The Waputik Icefield, near the Icefields Parkway, north of Banff, Alberta straddles the continental divide. The Waputik outlet “Liiliput” Glacier is a 3 kilometer long outlet draining east into Hector Lake and the Bow River. This glacier drains the north side of Lilliput Mountain, and is just southeast of Balfour Glacier, which it merged with in the late 19th century. That is why the glacier lacks a proper name, it was part of the Balfour Glacier when named. The Lilliput Glacier has retreated 2.3 km from its maximum. The Balfour Glacier with which it was joined retreated at a rate of 10 meters per year at the end of the 19th century and 40 meters per year up to 1945, by 1945 the glaciers had separated (Ommaney, 2000). From 1945 to 1970 limited retreat occurred on either Lilliput or Balfour Glacier.
This Lilliput Glacier is now continuing to retreat, 320 meters since the 1970 picture of the glacier was taken. In 1970 the glacier still has a single terminus in the valley and ended a short distance above a steep bedrock slope. 
By 1994 the glacier has developed two termini and has retreated 200 m from the 1970 position. The 2002 terminus in this Google Earth image has retreated an additional 100-200 meters depending on location along the front. A closeup of the terminus area indicates limited crevassing, indicating limited movement and continued retreat. The supraglacial stream (winding stream channel on glacier surface) that is visible has downcut a considerable channel, this too indicates limited movement. An active glacier terminus would closeup such a channel seasonally as movement continued and meltwater flow ceased. 

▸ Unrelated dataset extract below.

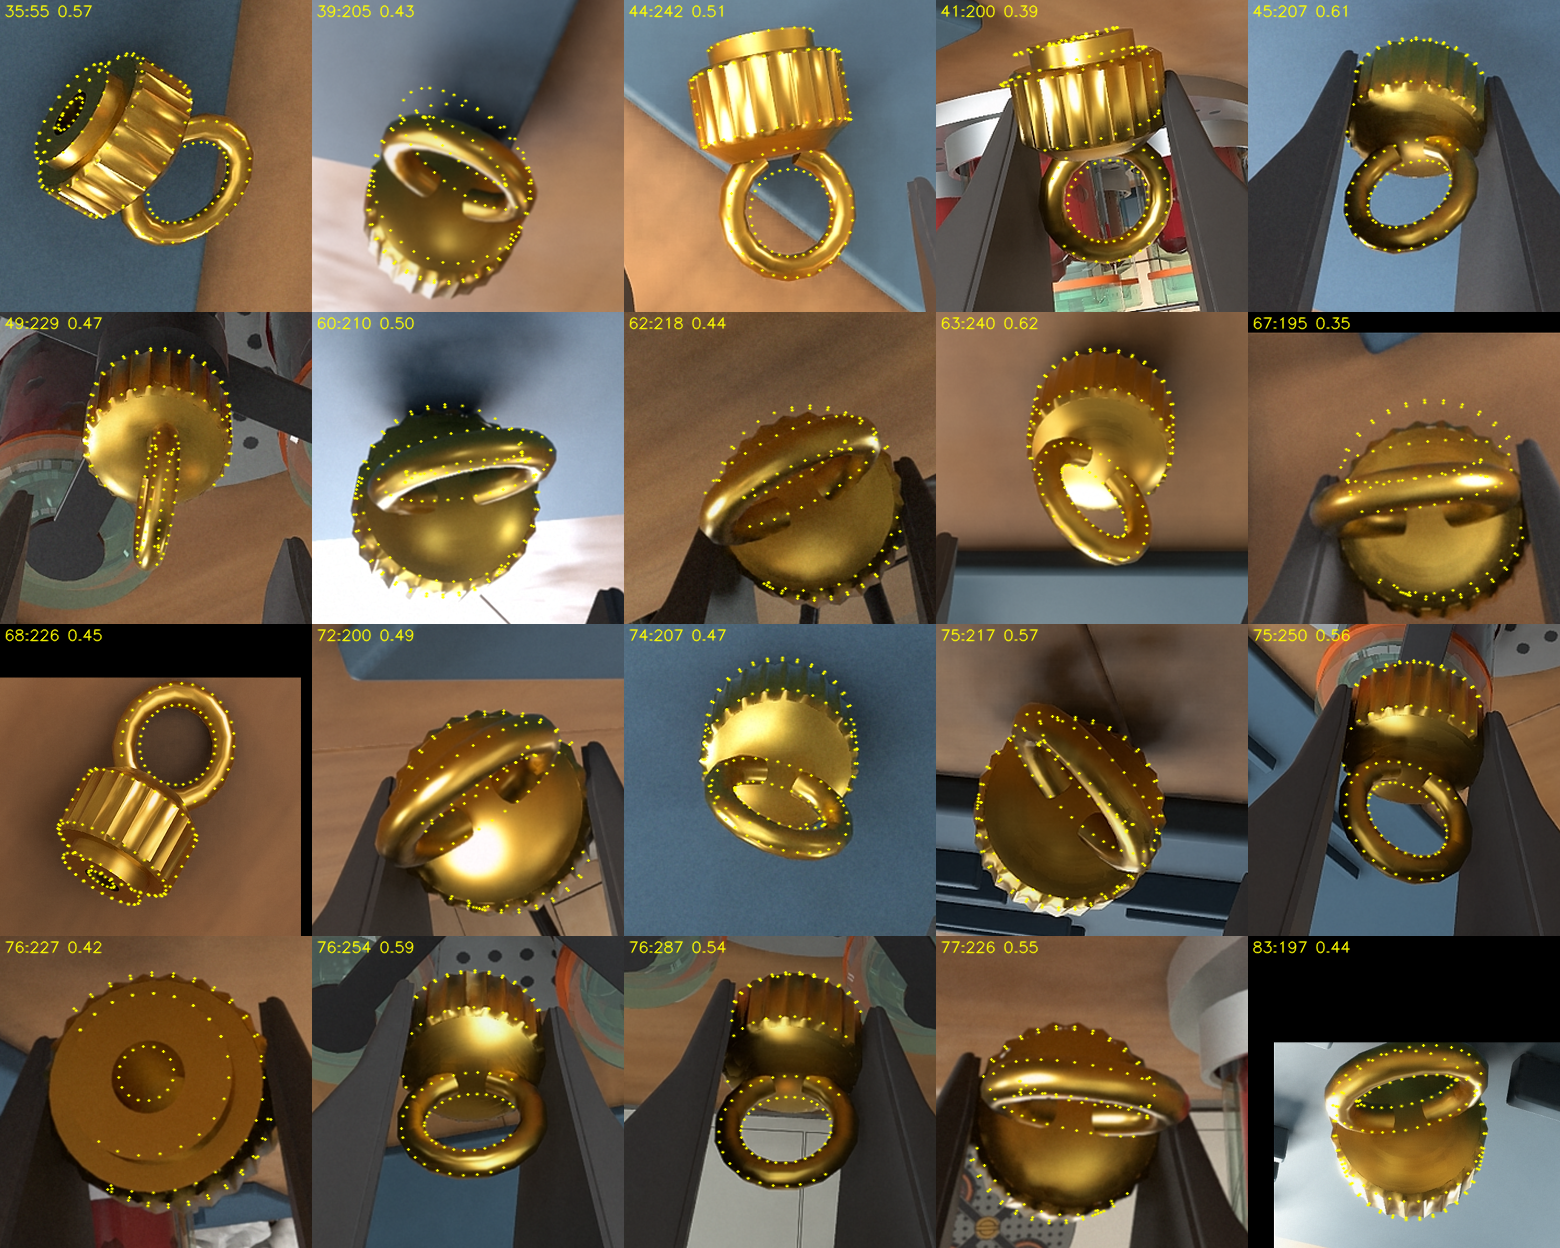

The glacier in 2002 still has an accumulation zone at the head of the glacier. For a glacier like this to be in equilibrium it needs at least 50% of its area to be snowcovered at the end of the summer, this percentage is the accumulation area ratio. In the image below the lines are annual accumulation horizons exposed in the glacier ice. This indicates a region of the glacier that is consistently exposed to ablation today. Only 40% of the glacier is snowcovered above this point. This indicates how little of the glacier is a consistent accumulation zone today. Without a consistent accumulation zone the glacier cannot survive.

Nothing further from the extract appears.